A significant debate has developed in recent months regarding the purpose and future of corporations, the primacy of shareholder interests, and the role of the regulatory environment. The outcome could have a lasting impact on public companies. A recently released framework for public discussion in the British Academy, “The Future of the Corporation: Towards Humane Business,” centers around the view that the purpose of corporations is not simply to maximize shareholder value. The framework suggests further that corporations should specify their purposes, that some corporations with public and social functions should be required to align their purposes with social purposes, and that regulations should promote and even ensure the alignment of corporate with social purposes. This view is far removed from the general American view of the purpose of a corporation—i.e., to maximize shareholder value—and the perceived purpose of the regulatory environment—i.e., to facilitate corporations’ efforts to maximize shareholder value and to protect shareholders from misconduct.

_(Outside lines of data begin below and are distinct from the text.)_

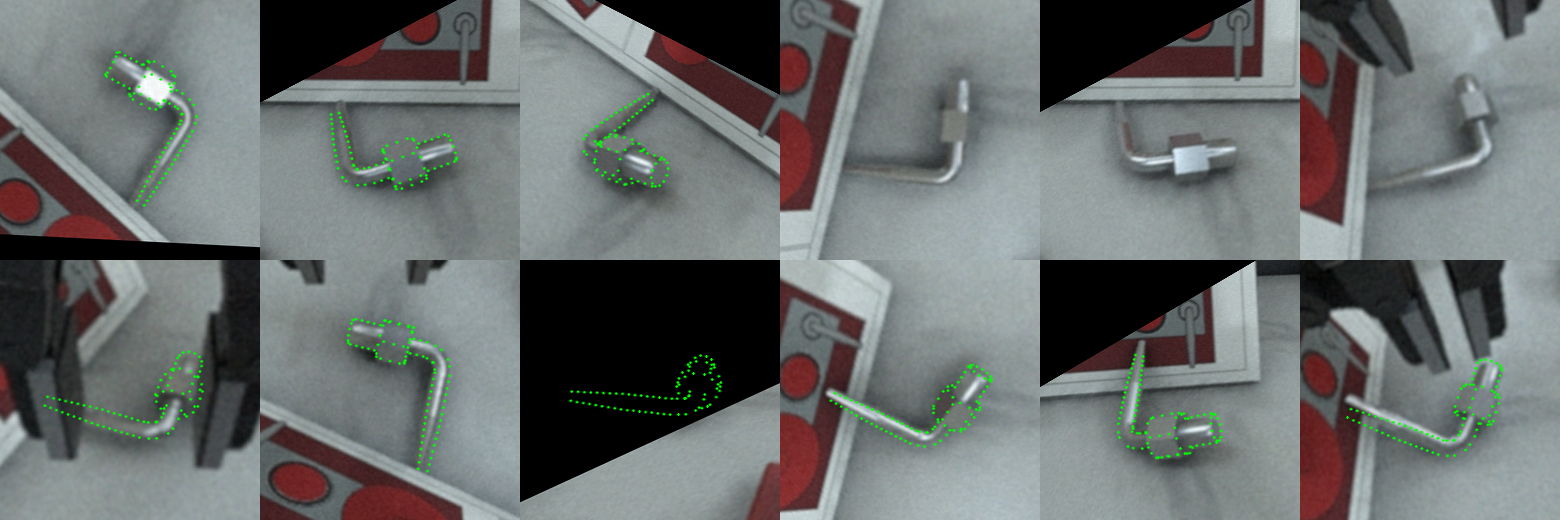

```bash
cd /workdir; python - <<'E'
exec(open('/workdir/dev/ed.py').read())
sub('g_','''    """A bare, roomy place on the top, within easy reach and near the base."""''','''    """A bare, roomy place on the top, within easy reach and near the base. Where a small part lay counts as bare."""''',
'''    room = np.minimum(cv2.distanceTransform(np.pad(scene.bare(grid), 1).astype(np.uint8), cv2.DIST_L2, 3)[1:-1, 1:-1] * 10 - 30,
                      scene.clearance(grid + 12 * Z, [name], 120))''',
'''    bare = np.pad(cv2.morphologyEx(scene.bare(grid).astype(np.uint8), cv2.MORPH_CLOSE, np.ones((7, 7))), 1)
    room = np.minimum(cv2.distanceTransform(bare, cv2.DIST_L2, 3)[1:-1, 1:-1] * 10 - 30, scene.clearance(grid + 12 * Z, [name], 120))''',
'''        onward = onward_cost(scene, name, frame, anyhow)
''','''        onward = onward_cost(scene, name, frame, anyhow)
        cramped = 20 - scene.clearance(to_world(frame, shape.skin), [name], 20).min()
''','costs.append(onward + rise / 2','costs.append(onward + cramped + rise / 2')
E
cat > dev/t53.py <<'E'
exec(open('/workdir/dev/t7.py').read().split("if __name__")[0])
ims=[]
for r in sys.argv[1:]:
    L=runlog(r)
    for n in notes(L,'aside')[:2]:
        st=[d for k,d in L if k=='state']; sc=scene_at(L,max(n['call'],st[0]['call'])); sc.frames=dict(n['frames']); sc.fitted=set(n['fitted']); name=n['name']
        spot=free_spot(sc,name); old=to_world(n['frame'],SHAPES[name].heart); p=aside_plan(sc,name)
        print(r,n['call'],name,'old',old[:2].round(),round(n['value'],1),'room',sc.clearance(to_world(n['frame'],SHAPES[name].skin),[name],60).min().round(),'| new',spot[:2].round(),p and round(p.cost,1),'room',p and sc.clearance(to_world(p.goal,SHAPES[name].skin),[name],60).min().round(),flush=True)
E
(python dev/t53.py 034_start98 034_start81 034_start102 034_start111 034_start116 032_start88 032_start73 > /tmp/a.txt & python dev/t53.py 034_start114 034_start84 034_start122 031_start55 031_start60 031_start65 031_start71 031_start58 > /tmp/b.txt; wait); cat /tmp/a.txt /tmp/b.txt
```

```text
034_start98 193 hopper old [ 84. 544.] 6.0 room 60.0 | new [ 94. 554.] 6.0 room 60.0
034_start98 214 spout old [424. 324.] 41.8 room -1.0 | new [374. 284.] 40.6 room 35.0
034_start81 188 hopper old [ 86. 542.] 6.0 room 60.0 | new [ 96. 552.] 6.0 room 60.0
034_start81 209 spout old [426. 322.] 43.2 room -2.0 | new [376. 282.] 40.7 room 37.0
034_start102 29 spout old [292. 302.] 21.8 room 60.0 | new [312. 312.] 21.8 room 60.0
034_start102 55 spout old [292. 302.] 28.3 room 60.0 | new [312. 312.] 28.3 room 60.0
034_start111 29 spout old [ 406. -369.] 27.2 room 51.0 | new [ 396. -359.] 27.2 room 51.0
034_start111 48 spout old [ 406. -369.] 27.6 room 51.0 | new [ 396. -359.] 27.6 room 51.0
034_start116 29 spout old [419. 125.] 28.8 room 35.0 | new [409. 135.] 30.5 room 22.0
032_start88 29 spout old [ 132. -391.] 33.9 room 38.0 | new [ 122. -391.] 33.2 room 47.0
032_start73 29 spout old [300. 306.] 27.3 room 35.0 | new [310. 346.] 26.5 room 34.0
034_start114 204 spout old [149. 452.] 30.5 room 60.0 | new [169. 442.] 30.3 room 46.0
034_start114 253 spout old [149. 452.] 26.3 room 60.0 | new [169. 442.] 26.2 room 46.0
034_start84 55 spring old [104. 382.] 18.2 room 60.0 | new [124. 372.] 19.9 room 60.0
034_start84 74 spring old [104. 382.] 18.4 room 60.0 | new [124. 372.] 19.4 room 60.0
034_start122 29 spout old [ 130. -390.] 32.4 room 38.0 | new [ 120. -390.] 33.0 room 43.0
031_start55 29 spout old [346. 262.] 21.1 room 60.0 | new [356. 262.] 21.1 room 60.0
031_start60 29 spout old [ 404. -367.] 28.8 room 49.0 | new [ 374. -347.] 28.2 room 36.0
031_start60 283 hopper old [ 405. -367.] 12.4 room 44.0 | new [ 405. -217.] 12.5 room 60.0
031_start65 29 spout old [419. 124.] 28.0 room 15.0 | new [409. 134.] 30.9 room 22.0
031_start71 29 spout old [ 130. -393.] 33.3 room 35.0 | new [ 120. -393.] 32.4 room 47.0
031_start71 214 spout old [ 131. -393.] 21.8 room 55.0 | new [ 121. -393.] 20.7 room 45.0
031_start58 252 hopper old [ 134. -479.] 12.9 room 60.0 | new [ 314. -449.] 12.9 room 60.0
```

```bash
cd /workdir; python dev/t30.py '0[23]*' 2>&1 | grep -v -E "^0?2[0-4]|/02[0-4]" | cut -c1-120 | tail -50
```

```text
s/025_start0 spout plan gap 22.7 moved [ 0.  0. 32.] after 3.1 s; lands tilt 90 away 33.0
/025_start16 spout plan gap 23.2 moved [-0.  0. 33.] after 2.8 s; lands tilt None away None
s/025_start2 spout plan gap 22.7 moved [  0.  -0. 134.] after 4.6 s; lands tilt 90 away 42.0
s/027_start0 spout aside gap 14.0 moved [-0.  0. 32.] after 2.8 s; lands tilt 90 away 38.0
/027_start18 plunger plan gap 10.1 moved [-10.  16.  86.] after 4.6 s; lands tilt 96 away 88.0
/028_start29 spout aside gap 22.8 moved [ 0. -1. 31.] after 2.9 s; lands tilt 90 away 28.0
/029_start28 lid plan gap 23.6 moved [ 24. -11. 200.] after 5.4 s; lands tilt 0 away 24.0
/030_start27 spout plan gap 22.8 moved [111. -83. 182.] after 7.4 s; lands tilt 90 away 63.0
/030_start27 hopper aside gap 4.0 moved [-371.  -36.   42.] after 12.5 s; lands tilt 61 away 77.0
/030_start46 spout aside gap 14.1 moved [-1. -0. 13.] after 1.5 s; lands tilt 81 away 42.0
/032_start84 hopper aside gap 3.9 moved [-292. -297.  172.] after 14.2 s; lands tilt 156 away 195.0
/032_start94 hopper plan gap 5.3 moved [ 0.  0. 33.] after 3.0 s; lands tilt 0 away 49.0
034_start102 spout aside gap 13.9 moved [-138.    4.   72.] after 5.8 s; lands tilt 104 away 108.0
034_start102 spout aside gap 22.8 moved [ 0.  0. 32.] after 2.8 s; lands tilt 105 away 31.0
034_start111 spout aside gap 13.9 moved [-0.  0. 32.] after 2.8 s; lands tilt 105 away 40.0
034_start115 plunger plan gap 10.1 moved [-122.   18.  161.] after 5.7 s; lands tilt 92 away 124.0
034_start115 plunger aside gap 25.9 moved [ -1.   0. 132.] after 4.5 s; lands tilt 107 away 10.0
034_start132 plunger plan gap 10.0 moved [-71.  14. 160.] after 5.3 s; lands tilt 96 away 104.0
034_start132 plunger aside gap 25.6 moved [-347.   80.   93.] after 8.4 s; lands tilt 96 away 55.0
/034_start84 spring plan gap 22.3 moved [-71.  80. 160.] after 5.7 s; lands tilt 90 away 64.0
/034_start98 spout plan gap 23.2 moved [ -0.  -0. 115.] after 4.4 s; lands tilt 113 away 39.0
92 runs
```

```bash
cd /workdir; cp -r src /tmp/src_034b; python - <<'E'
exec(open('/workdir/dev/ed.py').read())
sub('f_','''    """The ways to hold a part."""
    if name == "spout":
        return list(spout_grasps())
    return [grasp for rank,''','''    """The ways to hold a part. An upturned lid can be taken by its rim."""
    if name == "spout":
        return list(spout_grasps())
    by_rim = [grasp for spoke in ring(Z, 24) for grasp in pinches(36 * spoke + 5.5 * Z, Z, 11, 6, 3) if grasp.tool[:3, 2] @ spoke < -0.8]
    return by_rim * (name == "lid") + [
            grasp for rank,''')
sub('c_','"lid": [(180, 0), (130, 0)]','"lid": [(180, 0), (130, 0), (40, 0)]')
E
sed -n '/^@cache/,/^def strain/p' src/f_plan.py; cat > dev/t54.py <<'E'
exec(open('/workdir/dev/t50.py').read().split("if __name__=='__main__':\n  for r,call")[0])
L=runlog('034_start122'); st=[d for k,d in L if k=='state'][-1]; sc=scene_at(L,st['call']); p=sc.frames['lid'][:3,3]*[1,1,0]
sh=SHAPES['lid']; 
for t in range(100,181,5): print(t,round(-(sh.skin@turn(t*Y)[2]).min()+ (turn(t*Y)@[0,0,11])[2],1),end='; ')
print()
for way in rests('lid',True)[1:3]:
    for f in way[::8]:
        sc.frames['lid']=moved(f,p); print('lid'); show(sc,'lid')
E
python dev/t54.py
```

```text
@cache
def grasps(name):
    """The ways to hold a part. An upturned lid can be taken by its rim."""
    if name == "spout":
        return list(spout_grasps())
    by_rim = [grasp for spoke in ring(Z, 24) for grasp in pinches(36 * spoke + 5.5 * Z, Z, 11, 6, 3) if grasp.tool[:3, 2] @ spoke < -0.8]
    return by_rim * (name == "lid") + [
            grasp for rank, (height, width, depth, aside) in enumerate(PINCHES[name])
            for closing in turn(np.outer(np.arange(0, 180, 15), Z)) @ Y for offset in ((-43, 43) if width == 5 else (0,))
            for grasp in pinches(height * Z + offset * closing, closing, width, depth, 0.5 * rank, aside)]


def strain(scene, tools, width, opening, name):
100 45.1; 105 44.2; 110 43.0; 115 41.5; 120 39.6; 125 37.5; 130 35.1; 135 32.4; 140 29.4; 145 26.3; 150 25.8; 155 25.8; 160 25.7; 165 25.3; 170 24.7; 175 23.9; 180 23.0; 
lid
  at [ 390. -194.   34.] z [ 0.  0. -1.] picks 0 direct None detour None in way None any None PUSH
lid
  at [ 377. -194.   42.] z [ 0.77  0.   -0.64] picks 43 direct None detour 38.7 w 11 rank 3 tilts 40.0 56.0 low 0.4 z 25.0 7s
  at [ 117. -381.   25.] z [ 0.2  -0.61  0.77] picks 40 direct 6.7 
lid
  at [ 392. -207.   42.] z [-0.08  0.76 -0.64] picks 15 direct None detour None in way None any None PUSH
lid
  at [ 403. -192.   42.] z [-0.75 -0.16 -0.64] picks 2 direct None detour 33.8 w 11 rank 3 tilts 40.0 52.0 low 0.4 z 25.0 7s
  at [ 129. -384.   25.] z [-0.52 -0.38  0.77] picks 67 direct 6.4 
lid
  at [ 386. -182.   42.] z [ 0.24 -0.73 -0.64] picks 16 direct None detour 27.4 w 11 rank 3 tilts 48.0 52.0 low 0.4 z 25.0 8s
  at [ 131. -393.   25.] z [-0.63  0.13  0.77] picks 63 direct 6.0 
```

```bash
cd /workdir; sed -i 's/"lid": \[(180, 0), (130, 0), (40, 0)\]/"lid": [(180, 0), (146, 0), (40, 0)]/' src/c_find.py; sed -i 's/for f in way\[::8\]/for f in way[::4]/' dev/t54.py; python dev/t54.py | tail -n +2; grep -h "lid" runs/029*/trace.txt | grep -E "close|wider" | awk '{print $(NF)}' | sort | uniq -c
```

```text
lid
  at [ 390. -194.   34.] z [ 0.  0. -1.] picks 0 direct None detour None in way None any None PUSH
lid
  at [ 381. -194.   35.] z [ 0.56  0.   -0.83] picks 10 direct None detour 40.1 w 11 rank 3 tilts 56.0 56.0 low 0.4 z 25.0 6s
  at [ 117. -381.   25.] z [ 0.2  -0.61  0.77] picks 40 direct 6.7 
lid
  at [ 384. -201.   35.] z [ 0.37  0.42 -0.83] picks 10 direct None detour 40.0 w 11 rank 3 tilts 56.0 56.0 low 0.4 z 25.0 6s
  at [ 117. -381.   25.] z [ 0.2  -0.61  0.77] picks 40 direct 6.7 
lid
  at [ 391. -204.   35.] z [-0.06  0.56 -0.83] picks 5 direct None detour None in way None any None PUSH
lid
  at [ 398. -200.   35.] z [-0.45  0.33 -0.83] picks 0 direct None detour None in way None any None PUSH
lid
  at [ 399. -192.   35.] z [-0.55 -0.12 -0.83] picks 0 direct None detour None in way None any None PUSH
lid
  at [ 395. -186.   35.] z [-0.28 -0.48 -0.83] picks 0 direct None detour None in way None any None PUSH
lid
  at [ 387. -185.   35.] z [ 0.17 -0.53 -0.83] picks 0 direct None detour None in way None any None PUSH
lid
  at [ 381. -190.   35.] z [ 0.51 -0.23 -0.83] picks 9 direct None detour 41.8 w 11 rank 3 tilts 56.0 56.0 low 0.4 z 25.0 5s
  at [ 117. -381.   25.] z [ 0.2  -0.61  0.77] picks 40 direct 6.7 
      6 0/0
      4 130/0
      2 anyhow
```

The common understanding of the purpose of a corporation appears to be evolving in parallel to that of the purpose of the shareholder franchise. The annual vote long has been seen as an opportunity for equity holders to express their view as to whether a given corporate action would maximize the financial value of their shares. Under an expanded view of corporate purpose, the shareholder vote would become a regular opportunity for shareholders to express their values rather than simply their opinion as to how best to maximize value. Using the latitude afforded by the Exchange Act Rule 14a-8 shareholder proposal process, it is already common for shareholder votes to address a wide array of social issues such as board composition and environmental concerns, which do not directly affect a company’s financial performance during the time horizon of its strategic plan.